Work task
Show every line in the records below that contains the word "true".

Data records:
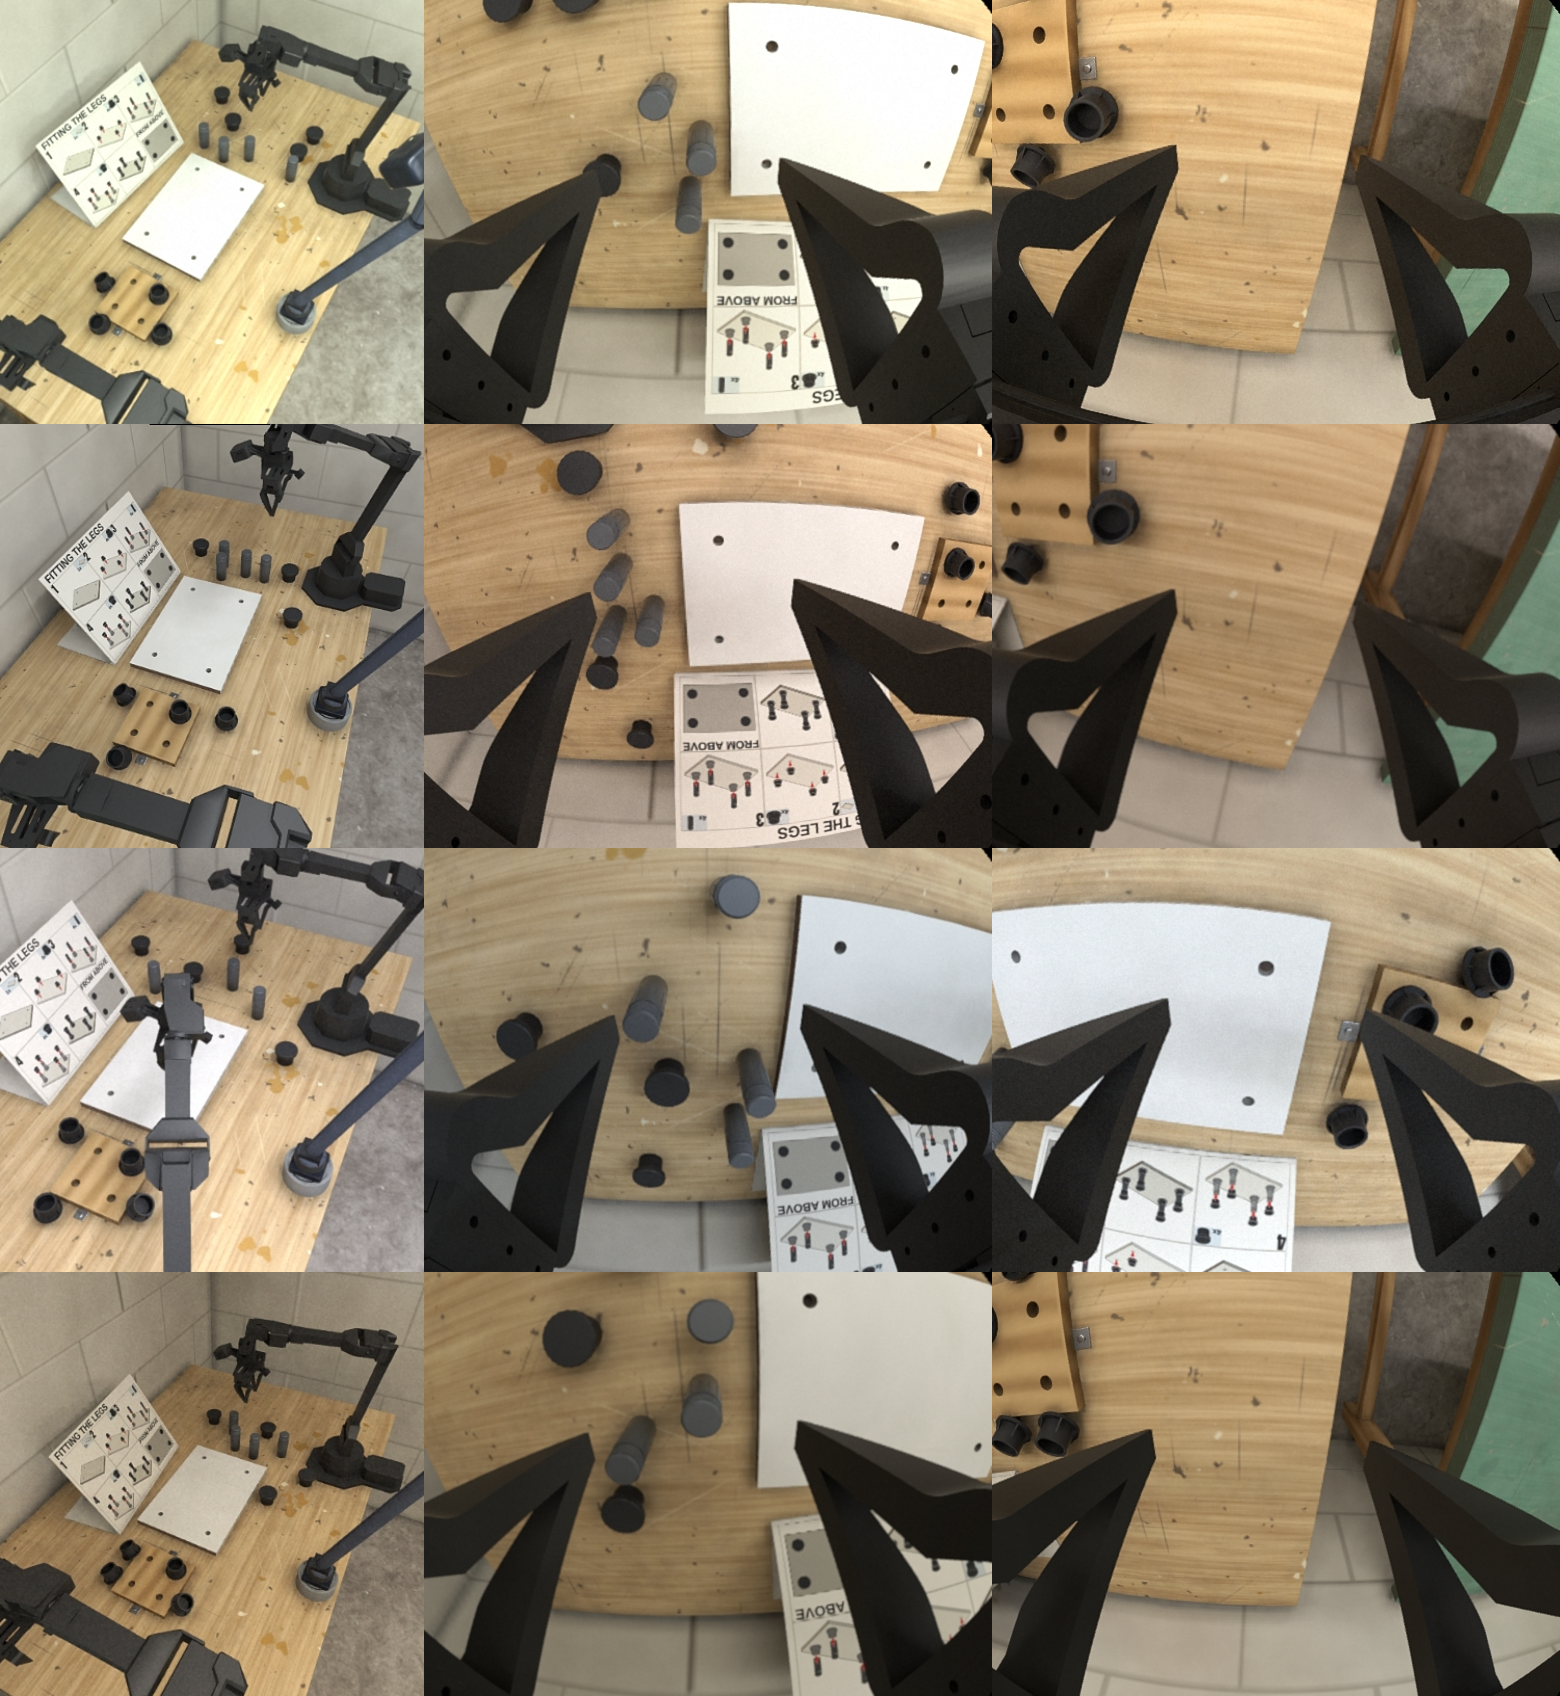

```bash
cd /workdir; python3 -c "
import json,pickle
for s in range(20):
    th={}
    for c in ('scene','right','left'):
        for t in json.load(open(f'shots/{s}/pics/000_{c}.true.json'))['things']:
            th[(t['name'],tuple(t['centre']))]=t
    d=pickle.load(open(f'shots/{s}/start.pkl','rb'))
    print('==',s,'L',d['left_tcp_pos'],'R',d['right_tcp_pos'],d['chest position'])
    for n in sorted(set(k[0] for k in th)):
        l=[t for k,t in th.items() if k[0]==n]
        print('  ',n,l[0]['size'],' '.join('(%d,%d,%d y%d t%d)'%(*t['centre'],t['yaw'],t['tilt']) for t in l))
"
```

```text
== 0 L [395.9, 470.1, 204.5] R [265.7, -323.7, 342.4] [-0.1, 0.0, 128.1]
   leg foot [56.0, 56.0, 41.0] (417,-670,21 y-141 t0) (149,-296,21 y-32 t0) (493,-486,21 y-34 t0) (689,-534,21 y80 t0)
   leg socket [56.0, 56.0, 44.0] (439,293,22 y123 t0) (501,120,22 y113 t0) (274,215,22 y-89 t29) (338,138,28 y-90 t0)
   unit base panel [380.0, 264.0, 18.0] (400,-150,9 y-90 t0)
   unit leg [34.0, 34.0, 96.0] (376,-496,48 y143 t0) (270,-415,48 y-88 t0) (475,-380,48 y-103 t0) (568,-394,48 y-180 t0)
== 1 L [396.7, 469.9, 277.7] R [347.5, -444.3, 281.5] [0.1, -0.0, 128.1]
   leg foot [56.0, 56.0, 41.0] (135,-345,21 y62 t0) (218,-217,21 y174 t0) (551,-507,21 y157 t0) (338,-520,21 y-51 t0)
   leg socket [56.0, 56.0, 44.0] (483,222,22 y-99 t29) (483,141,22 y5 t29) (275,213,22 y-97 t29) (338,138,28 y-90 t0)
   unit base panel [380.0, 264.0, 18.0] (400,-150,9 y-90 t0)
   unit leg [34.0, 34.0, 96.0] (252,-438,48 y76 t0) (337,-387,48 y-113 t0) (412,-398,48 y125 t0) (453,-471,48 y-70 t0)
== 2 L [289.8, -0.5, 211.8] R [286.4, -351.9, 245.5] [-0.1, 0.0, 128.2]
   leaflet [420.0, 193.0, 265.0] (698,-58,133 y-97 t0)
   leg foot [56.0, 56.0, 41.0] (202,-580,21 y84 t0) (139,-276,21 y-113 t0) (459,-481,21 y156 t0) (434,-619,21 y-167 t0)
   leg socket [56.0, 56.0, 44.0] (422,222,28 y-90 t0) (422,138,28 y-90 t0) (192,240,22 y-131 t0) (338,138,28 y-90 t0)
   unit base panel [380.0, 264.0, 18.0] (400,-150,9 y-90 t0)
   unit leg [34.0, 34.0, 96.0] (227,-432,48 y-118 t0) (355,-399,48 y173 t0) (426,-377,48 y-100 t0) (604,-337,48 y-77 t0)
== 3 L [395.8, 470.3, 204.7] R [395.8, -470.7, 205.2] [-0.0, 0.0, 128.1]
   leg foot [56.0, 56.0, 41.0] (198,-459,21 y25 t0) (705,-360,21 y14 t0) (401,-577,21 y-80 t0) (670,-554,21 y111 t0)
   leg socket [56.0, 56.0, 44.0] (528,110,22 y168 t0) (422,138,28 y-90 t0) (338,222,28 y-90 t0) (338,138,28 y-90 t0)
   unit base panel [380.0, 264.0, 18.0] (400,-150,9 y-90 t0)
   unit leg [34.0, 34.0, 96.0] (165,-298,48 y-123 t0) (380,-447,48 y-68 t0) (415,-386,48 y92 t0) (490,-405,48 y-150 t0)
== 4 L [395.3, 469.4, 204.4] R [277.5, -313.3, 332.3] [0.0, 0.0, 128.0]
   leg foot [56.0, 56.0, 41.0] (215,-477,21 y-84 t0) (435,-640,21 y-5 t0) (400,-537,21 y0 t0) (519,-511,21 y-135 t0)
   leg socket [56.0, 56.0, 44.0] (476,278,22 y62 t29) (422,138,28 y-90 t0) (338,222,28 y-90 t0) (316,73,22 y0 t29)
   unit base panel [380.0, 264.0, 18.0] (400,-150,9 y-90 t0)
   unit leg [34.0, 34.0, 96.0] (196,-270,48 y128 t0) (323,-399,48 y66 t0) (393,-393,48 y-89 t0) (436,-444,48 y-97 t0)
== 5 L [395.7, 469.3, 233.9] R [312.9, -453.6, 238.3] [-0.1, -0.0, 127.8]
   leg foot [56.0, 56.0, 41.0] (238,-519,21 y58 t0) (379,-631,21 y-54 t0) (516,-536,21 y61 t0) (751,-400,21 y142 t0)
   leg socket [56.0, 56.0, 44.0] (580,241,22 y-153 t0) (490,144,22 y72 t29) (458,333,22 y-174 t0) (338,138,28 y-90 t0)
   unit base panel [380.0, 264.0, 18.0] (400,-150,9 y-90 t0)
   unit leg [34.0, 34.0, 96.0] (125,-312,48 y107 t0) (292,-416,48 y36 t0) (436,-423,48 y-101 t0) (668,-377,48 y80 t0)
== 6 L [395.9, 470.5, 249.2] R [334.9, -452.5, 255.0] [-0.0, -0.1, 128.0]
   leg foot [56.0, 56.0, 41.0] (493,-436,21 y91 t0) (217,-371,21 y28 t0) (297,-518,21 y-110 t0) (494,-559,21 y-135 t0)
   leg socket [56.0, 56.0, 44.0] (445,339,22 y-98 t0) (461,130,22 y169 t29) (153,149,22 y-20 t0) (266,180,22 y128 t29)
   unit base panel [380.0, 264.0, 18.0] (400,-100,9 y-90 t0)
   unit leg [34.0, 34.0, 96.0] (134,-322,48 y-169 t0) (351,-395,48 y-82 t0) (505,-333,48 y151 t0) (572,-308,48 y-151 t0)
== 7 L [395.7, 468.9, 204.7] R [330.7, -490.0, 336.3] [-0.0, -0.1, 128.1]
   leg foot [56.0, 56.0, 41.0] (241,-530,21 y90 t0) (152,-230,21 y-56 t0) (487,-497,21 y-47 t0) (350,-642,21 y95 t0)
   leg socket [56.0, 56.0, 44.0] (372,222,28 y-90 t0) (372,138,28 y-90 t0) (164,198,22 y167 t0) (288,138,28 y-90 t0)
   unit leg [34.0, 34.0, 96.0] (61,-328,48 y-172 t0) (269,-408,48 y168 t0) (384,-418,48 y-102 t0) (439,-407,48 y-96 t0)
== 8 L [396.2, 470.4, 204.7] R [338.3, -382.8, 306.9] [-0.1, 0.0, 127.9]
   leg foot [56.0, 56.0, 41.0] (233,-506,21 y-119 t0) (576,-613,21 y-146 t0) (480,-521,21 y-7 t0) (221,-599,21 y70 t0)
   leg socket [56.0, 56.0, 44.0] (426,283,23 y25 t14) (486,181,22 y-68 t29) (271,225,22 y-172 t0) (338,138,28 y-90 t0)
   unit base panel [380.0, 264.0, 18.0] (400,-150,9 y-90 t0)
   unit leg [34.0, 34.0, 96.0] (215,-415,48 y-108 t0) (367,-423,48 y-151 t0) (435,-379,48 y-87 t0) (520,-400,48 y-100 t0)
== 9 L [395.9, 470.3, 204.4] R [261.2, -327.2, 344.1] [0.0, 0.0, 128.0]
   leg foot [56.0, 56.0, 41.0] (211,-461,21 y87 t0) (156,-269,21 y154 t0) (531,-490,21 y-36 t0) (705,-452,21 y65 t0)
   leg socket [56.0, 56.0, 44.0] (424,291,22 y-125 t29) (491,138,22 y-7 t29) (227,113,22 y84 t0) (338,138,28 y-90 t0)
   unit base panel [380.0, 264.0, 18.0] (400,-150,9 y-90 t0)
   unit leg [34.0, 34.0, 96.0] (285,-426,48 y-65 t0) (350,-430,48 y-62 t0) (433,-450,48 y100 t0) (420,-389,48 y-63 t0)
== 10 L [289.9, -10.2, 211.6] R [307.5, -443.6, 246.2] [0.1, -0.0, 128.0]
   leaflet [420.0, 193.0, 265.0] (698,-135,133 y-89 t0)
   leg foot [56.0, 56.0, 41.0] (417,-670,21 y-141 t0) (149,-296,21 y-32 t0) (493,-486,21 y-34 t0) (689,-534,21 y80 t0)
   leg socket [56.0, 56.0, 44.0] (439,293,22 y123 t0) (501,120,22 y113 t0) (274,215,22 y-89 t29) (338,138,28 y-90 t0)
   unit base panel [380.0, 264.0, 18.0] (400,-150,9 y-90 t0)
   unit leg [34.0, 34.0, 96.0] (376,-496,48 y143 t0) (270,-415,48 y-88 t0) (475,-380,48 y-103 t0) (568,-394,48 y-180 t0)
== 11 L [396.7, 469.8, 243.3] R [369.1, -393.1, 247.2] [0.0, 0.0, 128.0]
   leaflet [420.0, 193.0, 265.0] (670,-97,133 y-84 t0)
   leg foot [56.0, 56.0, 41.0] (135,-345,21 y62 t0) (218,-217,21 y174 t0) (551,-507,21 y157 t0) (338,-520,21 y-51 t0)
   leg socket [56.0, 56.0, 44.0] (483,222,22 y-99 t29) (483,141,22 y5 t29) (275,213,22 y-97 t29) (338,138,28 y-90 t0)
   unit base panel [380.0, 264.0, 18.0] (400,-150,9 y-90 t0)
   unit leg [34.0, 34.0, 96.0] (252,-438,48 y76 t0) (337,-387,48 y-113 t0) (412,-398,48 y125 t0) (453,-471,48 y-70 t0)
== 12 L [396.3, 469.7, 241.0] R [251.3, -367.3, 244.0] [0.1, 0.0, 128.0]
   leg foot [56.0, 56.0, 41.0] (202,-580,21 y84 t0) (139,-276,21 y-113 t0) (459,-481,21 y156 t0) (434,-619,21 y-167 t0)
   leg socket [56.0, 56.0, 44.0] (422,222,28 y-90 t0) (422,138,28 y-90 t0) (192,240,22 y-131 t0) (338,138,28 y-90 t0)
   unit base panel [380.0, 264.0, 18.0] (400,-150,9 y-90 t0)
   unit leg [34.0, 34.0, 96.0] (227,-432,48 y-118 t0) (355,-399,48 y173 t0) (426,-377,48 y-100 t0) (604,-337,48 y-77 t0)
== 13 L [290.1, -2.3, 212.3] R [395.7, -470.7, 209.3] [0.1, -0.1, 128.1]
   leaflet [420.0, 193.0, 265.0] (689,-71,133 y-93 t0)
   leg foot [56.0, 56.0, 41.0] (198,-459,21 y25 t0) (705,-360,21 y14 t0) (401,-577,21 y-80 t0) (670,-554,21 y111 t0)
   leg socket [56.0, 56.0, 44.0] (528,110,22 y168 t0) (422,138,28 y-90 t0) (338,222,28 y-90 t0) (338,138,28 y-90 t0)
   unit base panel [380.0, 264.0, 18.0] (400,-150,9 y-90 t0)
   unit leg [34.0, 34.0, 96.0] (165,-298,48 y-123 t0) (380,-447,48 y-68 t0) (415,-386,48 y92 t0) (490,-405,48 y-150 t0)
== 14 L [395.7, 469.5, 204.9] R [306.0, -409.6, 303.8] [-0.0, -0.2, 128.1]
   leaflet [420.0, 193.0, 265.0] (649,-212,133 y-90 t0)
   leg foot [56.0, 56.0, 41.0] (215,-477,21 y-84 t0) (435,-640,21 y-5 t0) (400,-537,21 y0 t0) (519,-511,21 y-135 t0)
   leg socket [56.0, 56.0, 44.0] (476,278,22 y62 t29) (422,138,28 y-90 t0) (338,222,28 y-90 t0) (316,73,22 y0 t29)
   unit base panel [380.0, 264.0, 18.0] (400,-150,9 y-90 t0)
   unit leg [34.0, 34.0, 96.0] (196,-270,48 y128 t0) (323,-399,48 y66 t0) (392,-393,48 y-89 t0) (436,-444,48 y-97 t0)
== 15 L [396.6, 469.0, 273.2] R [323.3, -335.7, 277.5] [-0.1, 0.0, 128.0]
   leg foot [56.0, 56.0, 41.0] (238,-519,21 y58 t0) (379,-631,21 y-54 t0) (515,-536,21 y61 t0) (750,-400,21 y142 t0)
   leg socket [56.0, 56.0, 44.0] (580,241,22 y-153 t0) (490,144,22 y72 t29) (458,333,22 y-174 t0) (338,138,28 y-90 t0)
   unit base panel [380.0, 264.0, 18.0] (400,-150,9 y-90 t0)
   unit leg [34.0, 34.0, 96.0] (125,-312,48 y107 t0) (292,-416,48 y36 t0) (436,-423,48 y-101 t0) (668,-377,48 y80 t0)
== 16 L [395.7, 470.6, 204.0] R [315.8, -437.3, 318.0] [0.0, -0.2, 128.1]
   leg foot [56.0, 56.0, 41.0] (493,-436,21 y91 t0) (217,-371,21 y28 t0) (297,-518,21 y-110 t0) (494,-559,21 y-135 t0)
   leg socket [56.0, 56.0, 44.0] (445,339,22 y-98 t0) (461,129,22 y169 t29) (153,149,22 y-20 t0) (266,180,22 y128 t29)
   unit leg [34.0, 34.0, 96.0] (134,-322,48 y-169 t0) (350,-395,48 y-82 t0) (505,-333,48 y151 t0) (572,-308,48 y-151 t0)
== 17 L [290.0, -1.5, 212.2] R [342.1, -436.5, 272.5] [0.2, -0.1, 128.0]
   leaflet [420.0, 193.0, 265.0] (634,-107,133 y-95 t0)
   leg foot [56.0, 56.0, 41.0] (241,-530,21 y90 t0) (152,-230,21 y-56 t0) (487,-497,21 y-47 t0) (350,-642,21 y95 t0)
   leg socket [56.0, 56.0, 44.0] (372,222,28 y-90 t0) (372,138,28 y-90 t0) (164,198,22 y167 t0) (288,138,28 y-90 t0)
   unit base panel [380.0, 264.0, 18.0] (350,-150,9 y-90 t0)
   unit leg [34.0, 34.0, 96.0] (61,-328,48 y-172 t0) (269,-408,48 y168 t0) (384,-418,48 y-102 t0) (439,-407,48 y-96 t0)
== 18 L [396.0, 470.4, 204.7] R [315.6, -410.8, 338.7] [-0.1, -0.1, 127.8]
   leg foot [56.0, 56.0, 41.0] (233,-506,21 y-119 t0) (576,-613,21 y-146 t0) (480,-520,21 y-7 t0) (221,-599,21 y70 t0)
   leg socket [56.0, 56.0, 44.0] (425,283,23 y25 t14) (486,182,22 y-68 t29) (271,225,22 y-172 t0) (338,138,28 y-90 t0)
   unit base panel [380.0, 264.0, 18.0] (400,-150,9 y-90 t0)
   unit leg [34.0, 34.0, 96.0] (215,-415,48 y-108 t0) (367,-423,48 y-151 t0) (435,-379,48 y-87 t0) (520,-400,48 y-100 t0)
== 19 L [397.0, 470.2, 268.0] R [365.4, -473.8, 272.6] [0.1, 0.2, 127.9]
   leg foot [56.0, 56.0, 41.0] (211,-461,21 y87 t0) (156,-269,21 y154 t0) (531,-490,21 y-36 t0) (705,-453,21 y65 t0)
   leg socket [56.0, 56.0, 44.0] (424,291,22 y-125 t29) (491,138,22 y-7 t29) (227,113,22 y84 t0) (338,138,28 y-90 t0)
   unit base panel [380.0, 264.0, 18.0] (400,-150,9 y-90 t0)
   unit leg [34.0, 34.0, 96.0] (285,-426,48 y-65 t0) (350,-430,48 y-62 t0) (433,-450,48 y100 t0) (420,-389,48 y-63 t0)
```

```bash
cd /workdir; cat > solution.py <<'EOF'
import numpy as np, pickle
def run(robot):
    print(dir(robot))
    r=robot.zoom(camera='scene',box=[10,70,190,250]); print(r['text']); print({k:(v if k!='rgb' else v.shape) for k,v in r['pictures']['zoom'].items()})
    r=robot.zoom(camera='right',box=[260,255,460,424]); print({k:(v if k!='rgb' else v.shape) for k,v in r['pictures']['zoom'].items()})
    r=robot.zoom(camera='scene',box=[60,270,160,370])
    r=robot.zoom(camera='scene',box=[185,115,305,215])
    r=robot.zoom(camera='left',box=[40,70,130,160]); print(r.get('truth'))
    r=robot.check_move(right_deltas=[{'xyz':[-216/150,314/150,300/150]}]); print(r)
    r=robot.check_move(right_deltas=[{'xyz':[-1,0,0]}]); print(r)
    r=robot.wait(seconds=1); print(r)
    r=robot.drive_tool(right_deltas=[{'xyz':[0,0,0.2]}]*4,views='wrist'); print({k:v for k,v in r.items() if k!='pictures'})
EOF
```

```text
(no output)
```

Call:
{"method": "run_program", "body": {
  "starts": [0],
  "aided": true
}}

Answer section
        for t in json.load(open(f'shots/{s}/pics/000_{c}.true.json'))['things']:
  "aided": true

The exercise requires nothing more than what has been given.